An action consists of C statements surrounded by braces, much like a compound statement in C. It can be placed at any position in the rule; it is executed at that position. Most rules have just one action at the end of the rule, following all the components. Actions in the middle of a rule are tricky and used only for special purposes (see section Actions in Mid-Rule).

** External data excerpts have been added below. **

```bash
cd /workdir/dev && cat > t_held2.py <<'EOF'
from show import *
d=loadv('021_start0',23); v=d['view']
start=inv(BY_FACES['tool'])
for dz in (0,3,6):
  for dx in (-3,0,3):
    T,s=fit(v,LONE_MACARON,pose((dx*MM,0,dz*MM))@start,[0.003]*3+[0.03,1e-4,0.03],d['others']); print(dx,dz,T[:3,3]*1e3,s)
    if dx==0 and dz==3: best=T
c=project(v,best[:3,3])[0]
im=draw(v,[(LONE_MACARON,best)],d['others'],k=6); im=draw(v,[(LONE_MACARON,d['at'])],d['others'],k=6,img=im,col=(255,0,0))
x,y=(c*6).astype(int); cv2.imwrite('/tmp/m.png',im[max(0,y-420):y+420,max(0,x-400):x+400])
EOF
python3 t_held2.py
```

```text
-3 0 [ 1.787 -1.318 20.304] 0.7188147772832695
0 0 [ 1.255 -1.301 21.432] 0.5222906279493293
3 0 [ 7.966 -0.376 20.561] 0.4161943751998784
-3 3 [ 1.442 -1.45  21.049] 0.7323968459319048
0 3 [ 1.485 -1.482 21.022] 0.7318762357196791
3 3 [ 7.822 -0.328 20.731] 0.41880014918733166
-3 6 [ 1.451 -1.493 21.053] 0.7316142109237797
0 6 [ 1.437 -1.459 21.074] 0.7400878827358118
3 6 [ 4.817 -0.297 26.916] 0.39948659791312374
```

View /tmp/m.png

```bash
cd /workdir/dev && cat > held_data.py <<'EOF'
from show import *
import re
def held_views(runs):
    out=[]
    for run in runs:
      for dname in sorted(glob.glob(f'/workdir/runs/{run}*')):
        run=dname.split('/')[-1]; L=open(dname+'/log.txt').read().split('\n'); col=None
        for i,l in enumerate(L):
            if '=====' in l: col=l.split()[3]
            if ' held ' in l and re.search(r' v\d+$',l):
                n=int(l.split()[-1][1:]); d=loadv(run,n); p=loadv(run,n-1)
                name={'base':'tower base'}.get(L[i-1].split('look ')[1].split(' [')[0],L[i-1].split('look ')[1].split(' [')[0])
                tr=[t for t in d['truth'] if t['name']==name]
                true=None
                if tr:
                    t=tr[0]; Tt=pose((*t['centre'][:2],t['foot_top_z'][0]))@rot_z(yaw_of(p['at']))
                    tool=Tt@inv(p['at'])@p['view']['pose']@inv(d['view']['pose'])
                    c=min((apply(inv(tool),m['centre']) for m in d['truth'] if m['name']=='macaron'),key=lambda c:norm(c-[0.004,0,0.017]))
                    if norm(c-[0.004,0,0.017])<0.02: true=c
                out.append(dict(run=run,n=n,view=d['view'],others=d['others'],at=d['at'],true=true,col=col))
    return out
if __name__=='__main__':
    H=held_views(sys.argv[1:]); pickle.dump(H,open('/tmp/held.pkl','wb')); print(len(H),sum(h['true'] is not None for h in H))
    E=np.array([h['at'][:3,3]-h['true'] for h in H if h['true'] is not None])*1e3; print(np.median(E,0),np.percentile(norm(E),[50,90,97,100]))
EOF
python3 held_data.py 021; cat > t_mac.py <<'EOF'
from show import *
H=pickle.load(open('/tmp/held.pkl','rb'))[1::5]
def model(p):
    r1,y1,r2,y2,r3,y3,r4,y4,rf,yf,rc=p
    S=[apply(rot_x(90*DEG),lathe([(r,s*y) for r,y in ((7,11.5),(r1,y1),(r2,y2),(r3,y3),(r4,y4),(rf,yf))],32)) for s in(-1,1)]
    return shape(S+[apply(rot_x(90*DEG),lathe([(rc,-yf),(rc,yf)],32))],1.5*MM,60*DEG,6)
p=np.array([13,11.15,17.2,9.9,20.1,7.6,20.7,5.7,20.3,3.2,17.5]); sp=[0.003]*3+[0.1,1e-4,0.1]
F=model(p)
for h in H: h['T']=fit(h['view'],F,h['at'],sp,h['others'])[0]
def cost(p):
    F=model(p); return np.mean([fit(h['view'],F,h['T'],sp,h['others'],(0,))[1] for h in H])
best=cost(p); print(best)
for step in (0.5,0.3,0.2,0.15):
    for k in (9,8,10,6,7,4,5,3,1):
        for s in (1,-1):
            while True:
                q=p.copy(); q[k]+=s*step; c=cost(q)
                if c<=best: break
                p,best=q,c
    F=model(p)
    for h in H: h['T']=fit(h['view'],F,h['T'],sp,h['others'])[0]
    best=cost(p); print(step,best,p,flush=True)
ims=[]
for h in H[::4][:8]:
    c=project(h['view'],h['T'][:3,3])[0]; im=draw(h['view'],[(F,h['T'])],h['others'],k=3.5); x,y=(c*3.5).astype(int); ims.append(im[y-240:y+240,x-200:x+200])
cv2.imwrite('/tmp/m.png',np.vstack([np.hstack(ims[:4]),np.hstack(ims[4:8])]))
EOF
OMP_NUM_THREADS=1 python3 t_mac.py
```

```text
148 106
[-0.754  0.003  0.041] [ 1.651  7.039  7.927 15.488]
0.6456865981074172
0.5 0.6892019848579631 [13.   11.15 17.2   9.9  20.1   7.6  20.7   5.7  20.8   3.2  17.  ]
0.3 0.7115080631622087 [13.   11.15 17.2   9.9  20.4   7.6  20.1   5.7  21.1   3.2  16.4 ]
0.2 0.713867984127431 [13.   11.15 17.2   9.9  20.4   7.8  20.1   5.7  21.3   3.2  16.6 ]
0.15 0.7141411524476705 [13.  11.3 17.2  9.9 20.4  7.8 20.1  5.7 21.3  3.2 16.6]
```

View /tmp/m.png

The C code in an action can refer to the semantic values of the components
matched by the rule with the construct $n
, which stands for
the value of the nth component. The semantic value for the grouping
being constructed is $$
. (Bison translates both of these constructs
into array element references when it copies the actions into the parser
file.)
Here is a typical example:
exp: ... | exp '+' exp { $$ = $1 + $3; } |
This rule constructs an exp
from two smaller exp
groupings
connected by a plus-sign token. In the action, $1
and $3
refer to the semantic values of the two component exp
groupings,
which are the first and third symbols on the right hand side of the rule.
The sum is stored into $$
so that it becomes the semantic value of
the addition-expression just recognized by the rule. If there were a
useful semantic value associated with the `+' token, it could be
referred to as $2
.
If you don't specify an action for a rule, Bison supplies a default:
$$ = $1
. Thus, the value of the first symbol in the rule becomes
the value of the whole rule. Of course, the default rule is valid only
if the two data types match. There is no meaningful default action for
an empty rule; every empty rule must have an explicit action unless the
rule's value does not matter.
$n
with n zero or negative is allowed for reference
to tokens and groupings on the stack before those that match the
current rule. This is a very risky practice, and to use it reliably
you must be certain of the context in which the rule is applied. Here
is a case in which you can use this reliably:
foo: expr bar '+' expr { ... } | expr bar '-' expr { ... } ; bar: /* empty */ { previous_expr = $0; } ; |
As long as bar
is used only in the fashion shown here, $0
always refers to the expr
which precedes bar
in the
definition of foo
.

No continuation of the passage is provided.